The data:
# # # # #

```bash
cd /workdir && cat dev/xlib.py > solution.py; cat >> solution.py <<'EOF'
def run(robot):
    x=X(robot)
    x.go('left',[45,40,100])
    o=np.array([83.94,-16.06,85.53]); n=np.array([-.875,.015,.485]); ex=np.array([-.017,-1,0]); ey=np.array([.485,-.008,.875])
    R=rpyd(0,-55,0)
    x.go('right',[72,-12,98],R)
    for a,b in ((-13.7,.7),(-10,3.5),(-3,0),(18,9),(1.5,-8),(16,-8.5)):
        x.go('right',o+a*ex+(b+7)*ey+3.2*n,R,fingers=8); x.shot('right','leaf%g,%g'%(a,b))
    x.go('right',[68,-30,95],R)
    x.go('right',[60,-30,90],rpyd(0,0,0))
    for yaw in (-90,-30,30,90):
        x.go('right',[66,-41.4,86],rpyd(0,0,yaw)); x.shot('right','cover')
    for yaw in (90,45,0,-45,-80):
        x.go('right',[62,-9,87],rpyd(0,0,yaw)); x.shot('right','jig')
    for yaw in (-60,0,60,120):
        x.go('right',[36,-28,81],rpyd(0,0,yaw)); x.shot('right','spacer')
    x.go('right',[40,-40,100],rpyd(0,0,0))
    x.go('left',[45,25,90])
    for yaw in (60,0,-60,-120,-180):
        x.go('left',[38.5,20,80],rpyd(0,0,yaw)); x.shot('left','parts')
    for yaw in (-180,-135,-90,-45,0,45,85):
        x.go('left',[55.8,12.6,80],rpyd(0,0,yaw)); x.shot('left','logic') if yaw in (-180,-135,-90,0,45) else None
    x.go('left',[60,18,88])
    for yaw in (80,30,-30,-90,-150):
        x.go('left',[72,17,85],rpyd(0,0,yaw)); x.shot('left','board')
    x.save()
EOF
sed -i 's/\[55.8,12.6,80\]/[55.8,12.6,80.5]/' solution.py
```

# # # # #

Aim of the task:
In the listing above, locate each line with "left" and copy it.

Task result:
    x.go('left',[45,40,100])
    x.go('left',[45,25,90])
        x.go('left',[38.5,20,80],rpyd(0,0,yaw)); x.shot('left','parts')
        x.go('left',[55.8,12.6,80],rpyd(0,0,yaw)); x.shot('left','logic') if yaw in (-180,-135,-90,0,45) else None
    x.go('left',[60,18,88])
        x.go('left',[72,17,85],rpyd(0,0,yaw)); x.shot('left','board')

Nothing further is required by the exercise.